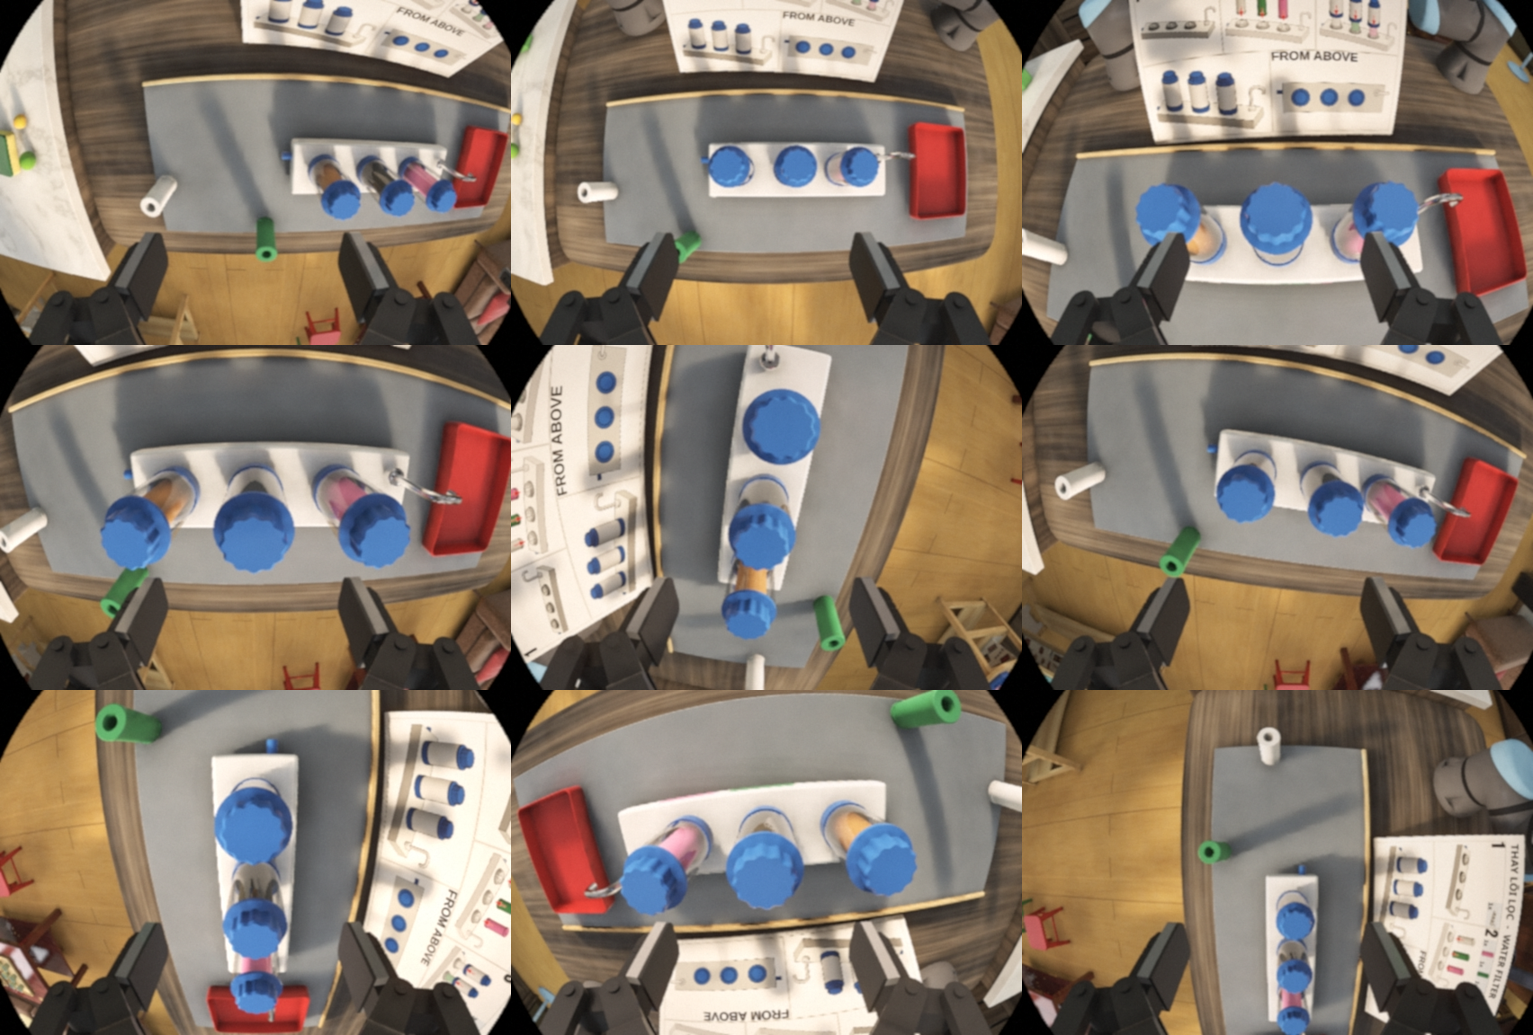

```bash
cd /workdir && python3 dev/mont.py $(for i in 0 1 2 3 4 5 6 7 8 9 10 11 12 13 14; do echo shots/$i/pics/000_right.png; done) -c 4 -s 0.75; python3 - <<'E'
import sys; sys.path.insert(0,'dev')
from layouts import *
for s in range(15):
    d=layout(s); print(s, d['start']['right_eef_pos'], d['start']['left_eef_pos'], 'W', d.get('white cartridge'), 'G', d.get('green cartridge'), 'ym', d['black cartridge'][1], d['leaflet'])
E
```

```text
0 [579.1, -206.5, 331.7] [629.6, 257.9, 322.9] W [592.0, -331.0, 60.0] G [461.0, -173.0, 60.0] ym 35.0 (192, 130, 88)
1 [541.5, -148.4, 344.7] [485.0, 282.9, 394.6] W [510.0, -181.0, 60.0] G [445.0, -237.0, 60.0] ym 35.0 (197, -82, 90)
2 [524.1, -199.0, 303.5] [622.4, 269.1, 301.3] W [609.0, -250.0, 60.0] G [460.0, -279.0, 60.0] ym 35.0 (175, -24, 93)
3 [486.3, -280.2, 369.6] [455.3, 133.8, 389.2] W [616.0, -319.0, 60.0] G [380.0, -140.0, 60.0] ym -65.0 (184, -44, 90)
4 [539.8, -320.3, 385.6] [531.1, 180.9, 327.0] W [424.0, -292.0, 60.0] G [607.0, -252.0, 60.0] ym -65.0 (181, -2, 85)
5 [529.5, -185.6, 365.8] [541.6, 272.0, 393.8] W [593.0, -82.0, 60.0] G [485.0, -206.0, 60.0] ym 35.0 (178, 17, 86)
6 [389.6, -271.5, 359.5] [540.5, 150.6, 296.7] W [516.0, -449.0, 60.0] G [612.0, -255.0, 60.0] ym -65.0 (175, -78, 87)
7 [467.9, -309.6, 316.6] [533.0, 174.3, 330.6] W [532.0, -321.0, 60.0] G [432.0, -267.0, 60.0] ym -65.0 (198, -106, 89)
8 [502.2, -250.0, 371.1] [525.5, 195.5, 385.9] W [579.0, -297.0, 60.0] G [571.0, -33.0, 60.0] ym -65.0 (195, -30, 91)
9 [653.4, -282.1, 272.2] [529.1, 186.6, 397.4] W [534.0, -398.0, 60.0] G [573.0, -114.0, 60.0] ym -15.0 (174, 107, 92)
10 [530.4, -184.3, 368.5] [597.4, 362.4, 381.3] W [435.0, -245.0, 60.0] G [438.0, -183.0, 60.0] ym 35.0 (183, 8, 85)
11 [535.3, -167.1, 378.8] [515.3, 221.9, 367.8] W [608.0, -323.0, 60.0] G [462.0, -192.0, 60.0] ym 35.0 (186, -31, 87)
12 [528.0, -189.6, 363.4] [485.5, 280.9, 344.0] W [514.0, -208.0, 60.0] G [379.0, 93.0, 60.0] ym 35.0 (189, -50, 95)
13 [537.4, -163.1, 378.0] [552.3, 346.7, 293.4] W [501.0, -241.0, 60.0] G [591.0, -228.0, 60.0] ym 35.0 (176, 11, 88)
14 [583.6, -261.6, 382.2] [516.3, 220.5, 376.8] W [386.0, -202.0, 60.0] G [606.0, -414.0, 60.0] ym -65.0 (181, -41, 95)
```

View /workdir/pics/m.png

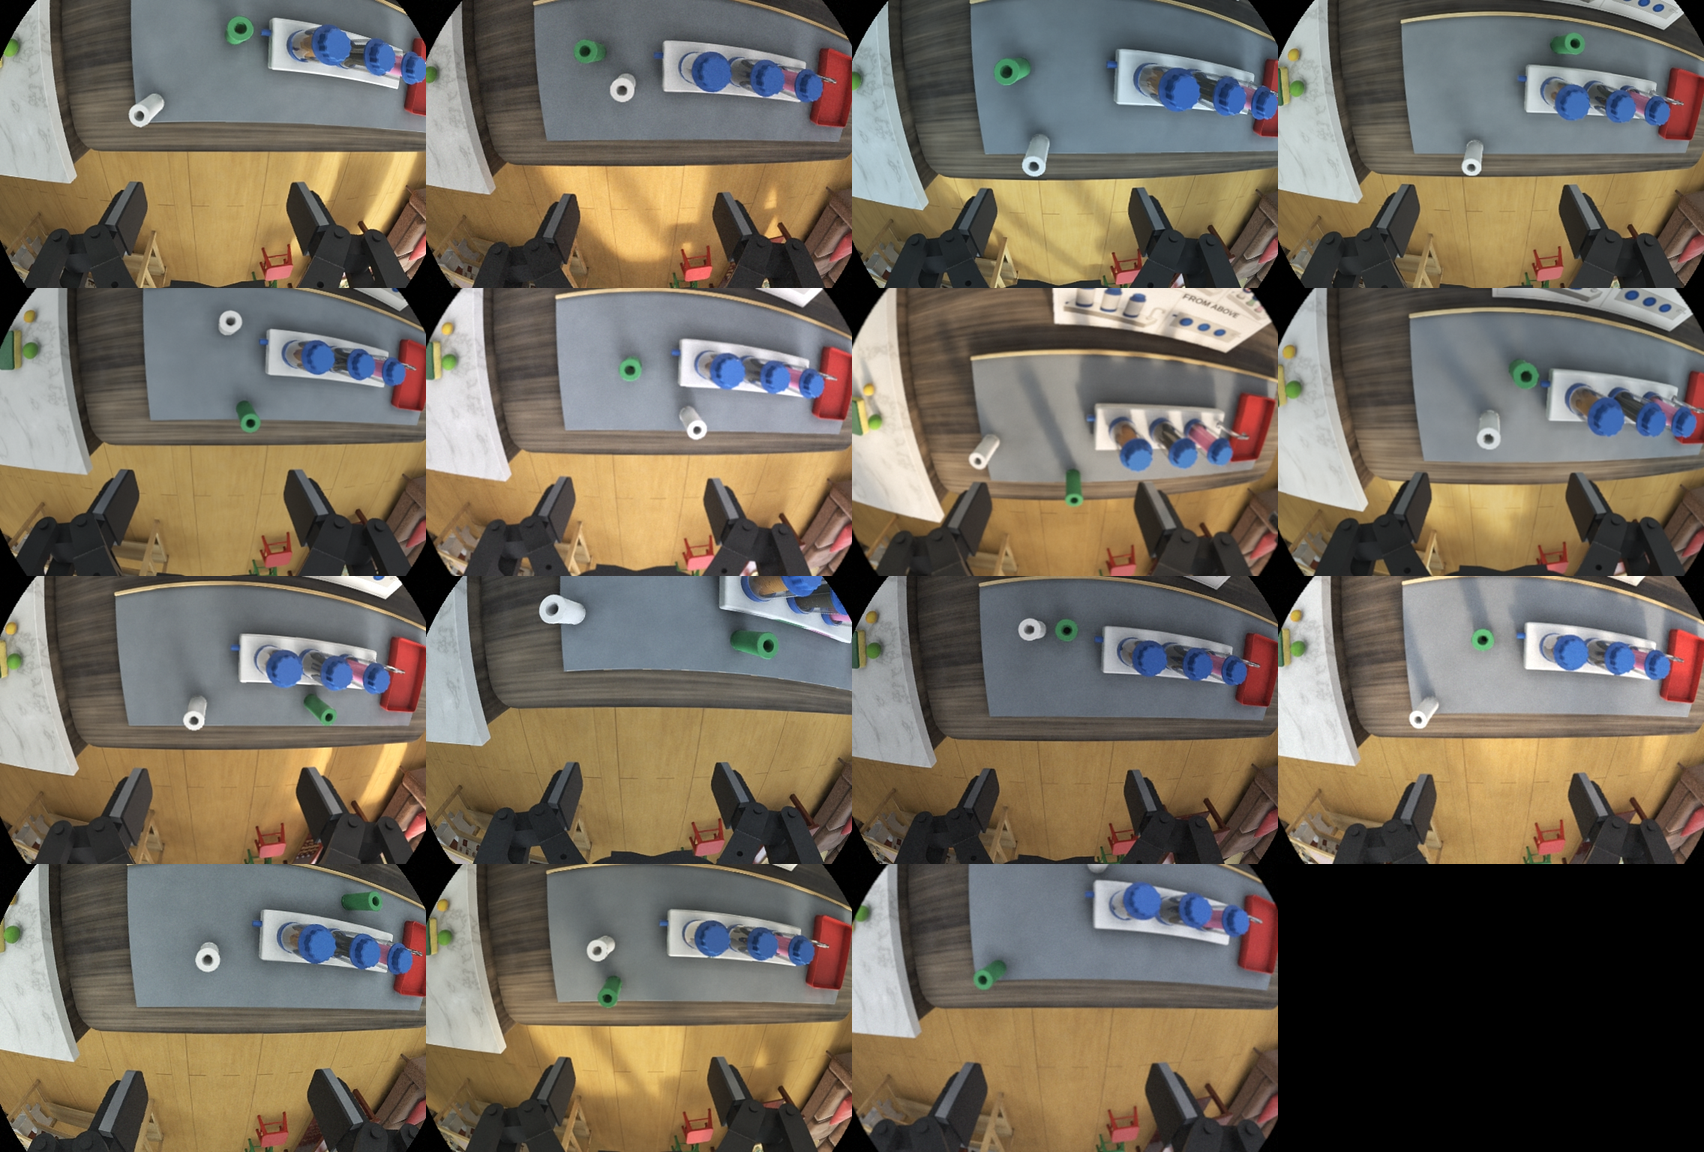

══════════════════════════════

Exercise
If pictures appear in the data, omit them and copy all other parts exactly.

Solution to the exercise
```bash
cd /workdir && python3 dev/mont.py $(for i in 0 1 2 3 4 5 6 7 8 9 10 11 12 13 14; do echo shots/$i/pics/000_right.png; done) -c 4 -s 0.75; python3 - <<'E'
import sys; sys.path.insert(0,'dev')
from layouts import *
for s in range(15):
    d=layout(s); print(s, d['start']['right_eef_pos'], d['start']['left_eef_pos'], 'W', d.get('white cartridge'), 'G', d.get('green cartridge'), 'ym', d['black cartridge'][1], d['leaflet'])
E
```

```text
0 [579.1, -206.5, 331.7] [629.6, 257.9, 322.9] W [592.0, -331.0, 60.0] G [461.0, -173.0, 60.0] ym 35.0 (192, 130, 88)
1 [541.5, -148.4, 344.7] [485.0, 282.9, 394.6] W [510.0, -181.0, 60.0] G [445.0, -237.0, 60.0] ym 35.0 (197, -82, 90)
2 [524.1, -199.0, 303.5] [622.4, 269.1, 301.3] W [609.0, -250.0, 60.0] G [460.0, -279.0, 60.0] ym 35.0 (175, -24, 93)
3 [486.3, -280.2, 369.6] [455.3, 133.8, 389.2] W [616.0, -319.0, 60.0] G [380.0, -140.0, 60.0] ym -65.0 (184, -44, 90)
4 [539.8, -320.3, 385.6] [531.1, 180.9, 327.0] W [424.0, -292.0, 60.0] G [607.0, -252.0, 60.0] ym -65.0 (181, -2, 85)
5 [529.5, -185.6, 365.8] [541.6, 272.0, 393.8] W [593.0, -82.0, 60.0] G [485.0, -206.0, 60.0] ym 35.0 (178, 17, 86)
6 [389.6, -271.5, 359.5] [540.5, 150.6, 296.7] W [516.0, -449.0, 60.0] G [612.0, -255.0, 60.0] ym -65.0 (175, -78, 87)
7 [467.9, -309.6, 316.6] [533.0, 174.3, 330.6] W [532.0, -321.0, 60.0] G [432.0, -267.0, 60.0] ym -65.0 (198, -106, 89)
8 [502.2, -250.0, 371.1] [525.5, 195.5, 385.9] W [579.0, -297.0, 60.0] G [571.0, -33.0, 60.0] ym -65.0 (195, -30, 91)
9 [653.4, -282.1, 272.2] [529.1, 186.6, 397.4] W [534.0, -398.0, 60.0] G [573.0, -114.0, 60.0] ym -15.0 (174, 107, 92)
10 [530.4, -184.3, 368.5] [597.4, 362.4, 381.3] W [435.0, -245.0, 60.0] G [438.0, -183.0, 60.0] ym 35.0 (183, 8, 85)
11 [535.3, -167.1, 378.8] [515.3, 221.9, 367.8] W [608.0, -323.0, 60.0] G [462.0, -192.0, 60.0] ym 35.0 (186, -31, 87)
12 [528.0, -189.6, 363.4] [485.5, 280.9, 344.0] W [514.0, -208.0, 60.0] G [379.0, 93.0, 60.0] ym 35.0 (189, -50, 95)
13 [537.4, -163.1, 378.0] [552.3, 346.7, 293.4] W [501.0, -241.0, 60.0] G [591.0, -228.0, 60.0] ym 35.0 (176, 11, 88)
14 [583.6, -261.6, 382.2] [516.3, 220.5, 376.8] W [386.0, -202.0, 60.0] G [606.0, -414.0, 60.0] ym -65.0 (181, -41, 95)
```

View /workdir/pics/m.png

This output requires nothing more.